Drainage, vegetation removal and harvesting, and vegetation restoration have a profound effect on carbon cycling in peatlands. Through laboratory incubations of 114 peat samples collected from the surface layer and just above and just below the water table at 13 sites, we examined the potential for carbon dioxide (CO2) production under aerobic and anaerobic conditions and methane (CH4) production under anaerobic conditions. CO2 production rates ranged from 0.04 to 1.05 mg g−1 d−1 under aerobic conditions and 0.01 to 0.29 mg g−1 d−1 under anaerobic conditions.

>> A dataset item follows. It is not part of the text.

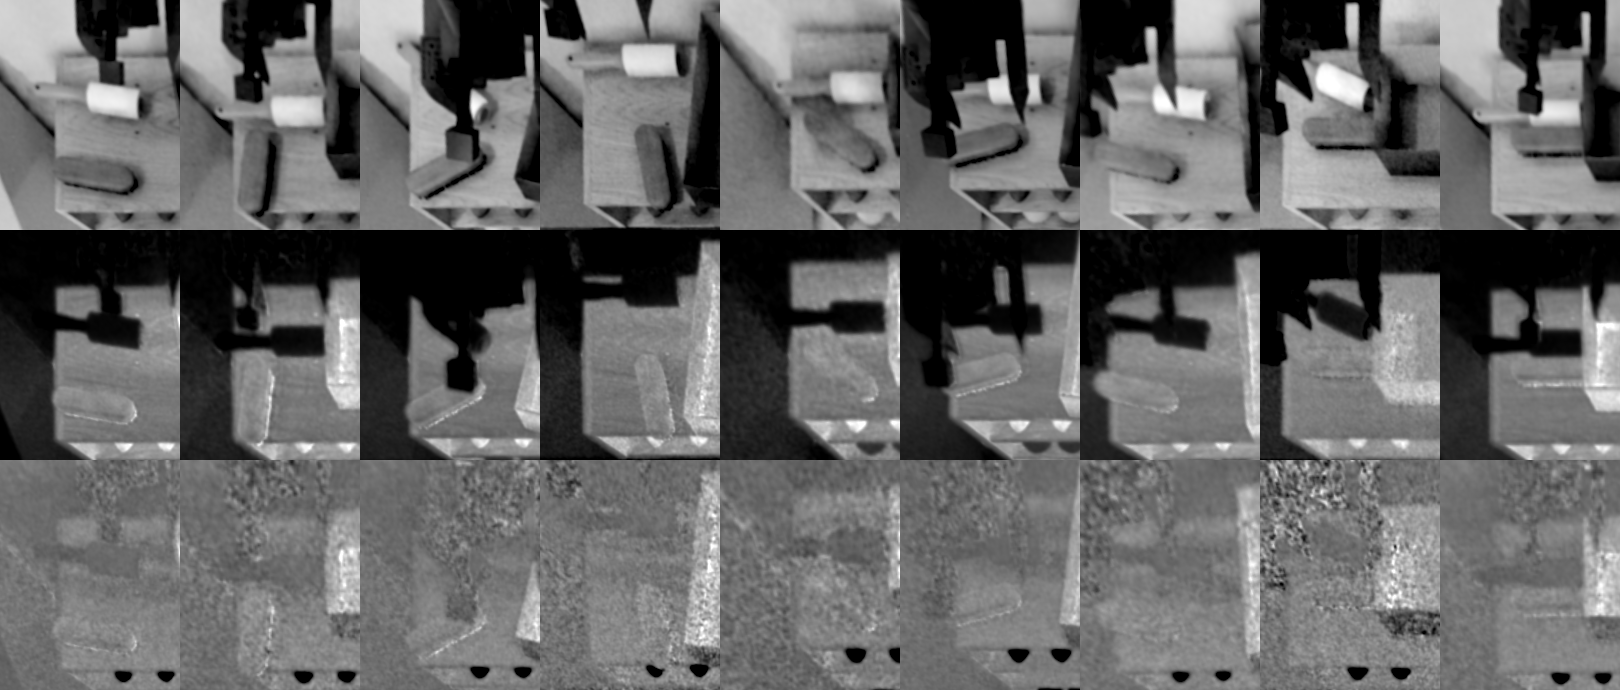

Rates of CO2 production were generally smallest in the lower parts of the profiles and at the recently restored sites where deep peat was exposed at the surface; they were largest in the freshly-formed surface peat at the undisturbed bog and older restoration sites where a strong cover of vegetation had developed. The CO2 production potentials were negatively correlated with the Von Post Index of decomposition, and aerobic:anaerobic production ratios averaged 4.3: 1. Largest rates of anaerobic CH4 production occurred in samples close to the soil surface with fresh peat accumulation and a high water table, and smallest rates were in samples from the subsurface of sites with a low water table. Anaerobic CH4 production was significantly positively correlated with aerobic and anaerobic CO2 production. These production potentials show that drainage, harvesting, and restoration change the ability of the peat profile to produce and emit CO2 and CH4.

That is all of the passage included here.